La Maison du Vallon voit défiler chaque année 2 500 petits, et il n’est pas rare d’y entendre plusieurs langues, en toute cohérence avec la diversité marseillaise. Règle numéro 1 ici : ne pas franchir la ligne jaune tracée au sol, séparant l’espace des bébés (un grand tapis rond) du reste de la pièce. Aucun véhicule, poussette, camion, tricycle ne doit passer ! Imaginez un bambin qui, du haut de son camion à pédales, fonce droit sur le tapis où gazouille un bébé de trois mois… ! Évidemment, il est aussi question de séparation symbolique et d’accompagnement à la vie sociale.

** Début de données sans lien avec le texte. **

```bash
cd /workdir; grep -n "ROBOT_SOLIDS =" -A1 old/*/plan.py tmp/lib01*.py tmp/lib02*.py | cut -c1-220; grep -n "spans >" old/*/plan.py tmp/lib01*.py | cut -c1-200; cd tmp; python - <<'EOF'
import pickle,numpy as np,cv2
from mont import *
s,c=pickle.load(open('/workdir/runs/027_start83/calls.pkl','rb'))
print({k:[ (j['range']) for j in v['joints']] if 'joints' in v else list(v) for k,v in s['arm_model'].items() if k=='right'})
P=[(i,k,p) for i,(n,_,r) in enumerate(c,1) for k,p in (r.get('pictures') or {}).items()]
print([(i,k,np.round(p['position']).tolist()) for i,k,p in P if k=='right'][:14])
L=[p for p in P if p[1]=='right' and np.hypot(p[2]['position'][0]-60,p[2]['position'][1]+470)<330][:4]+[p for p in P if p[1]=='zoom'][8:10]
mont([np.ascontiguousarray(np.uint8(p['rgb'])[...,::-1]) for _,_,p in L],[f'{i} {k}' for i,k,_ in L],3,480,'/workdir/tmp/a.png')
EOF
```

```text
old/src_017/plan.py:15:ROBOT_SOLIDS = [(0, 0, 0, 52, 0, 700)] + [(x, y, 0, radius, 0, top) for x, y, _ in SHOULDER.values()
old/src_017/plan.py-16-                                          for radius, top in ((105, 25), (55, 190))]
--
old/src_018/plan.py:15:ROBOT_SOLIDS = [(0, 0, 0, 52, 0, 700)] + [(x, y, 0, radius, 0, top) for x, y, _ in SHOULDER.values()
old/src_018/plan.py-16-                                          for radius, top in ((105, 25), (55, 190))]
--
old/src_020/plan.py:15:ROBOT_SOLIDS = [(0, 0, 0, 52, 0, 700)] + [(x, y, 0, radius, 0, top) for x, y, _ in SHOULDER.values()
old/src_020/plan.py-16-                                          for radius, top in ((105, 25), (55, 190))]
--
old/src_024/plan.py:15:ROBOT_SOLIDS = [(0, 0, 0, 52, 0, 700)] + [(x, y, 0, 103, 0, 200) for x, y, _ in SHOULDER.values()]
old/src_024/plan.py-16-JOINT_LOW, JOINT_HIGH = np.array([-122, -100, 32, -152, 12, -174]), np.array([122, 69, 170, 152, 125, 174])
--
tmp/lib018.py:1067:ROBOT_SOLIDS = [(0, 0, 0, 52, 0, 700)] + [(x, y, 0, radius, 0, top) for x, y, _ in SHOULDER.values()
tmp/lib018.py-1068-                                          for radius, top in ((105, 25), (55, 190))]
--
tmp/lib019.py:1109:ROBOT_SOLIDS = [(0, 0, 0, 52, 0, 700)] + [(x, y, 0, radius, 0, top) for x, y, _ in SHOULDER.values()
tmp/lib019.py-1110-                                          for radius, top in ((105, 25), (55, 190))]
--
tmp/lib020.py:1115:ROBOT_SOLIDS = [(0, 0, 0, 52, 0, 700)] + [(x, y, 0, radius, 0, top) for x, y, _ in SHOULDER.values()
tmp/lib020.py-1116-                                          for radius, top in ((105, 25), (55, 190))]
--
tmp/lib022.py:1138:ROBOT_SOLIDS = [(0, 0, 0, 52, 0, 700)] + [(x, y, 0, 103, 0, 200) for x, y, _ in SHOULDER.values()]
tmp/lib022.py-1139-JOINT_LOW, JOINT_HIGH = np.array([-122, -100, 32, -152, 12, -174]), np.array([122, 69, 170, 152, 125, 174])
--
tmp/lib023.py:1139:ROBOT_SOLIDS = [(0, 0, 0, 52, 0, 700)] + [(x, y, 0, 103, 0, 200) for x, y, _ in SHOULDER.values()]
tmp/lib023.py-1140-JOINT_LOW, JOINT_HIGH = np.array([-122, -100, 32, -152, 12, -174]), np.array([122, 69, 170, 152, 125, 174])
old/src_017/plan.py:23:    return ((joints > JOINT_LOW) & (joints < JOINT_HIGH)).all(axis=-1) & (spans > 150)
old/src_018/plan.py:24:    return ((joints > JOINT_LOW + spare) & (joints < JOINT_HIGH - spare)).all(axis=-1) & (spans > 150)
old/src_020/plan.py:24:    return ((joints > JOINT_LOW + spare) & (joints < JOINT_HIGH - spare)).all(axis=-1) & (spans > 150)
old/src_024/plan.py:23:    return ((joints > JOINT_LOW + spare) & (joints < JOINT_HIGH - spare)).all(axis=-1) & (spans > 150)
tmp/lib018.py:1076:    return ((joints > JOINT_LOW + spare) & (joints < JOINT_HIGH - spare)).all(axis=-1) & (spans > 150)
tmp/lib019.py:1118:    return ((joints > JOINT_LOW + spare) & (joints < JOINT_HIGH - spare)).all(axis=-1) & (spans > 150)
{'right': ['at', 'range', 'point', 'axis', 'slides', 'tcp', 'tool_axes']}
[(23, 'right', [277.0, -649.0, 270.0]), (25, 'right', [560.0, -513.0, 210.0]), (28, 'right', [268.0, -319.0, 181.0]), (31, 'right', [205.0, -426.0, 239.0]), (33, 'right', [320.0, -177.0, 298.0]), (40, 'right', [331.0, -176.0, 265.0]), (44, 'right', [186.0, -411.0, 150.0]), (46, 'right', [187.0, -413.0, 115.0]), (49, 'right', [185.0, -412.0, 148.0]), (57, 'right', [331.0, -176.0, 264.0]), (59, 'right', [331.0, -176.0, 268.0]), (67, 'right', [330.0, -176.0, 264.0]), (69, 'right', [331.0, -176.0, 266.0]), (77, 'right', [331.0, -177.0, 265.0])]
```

Dans un monde d’adultes pressés qui accueillent difficilement le rythme des enfants, la Maison du Vallon est une structure précieuse et privilégiée. Lorsque, par choix ou par nécessité, on consacre une grande partie de son temps à s’occuper des enfants, on se retrouve vite à l’écart, isolé. « Quand j’ai découvert ce lieu, nous raconte Sophie, j’ai été très impressionnée. Il m’a paru unique dans ce qu’il proposait. Non pas en termes d’activités, mais de possibilités d’échanges, de façons d’y être et de se servir du lieu. Très peu d’indications sont données en arrivant, donc chacun peut se l’approprier selon ce qu’il cherche : un espace pour passer du temps avec son enfant, pour jouer avec lui. Pour qu’il rencontre d’autres enfants. Un espace pour soi, pour sortir du foyer, pour voir d’autres enfants et prendre du recul sur le sien. C’est un moment où l’énergie de son enfant est canalisée par les autres petits, et où l’on peut alors partager avec les gens présents, tranquillement, se livrer, se dé-livrer même parfois. » Ni crèche, ni PMI (Protection maternelle infantile), de telles structures sont d’une importance considérable pour les enfants, et les adultes qui en prennent soin.
C’est au 13, rue de Lodi, à Notre-Dame-du-Mont qu’il est installé depuis maintenant 25 ans, dans des locaux détenus par le CCAS. Mais peut-être plus pour longtemps : les propriétaires annoncent la vente de leur patrimoine privé. La Maison du Vallon, cette petite bâtisse et sa cour ombragée sont sur la touche. On imagine la juteuse opération immobilière que se paye le CCAS… sur le dos des minots, et de leurs parents. C’est un marchand de biens qui rachète, avec rénovation et remise sur le marché pour projet. La belle affaire. Et sans aucune concertation avec les premiers concernés. Un comité de soutien a été créé par des parents, pour accompagner les 15 accueillants dans leur lutte pour continuer d’exister [1]. Leur exigence : soit se voir offrir un relogement dans un lieu adapté, soit obtenir les finances nécessaires pour retrouver un tel lieu sur le marché privé. Pour le moment, aucune proposition satisfaisante n’a été apportée.
Plus préoccupé par l’assainissement de son budget que par les minots marseillais, le CCAS n’entend rien. À croire que Gaudin, maire de Marseille – et président du CCAS ! –, n’aurait pas assez fréquenté de Maison Verte pour régler son problème avec la « séparation ». Cette ligne jaune qui sépare la question économique de la question politique.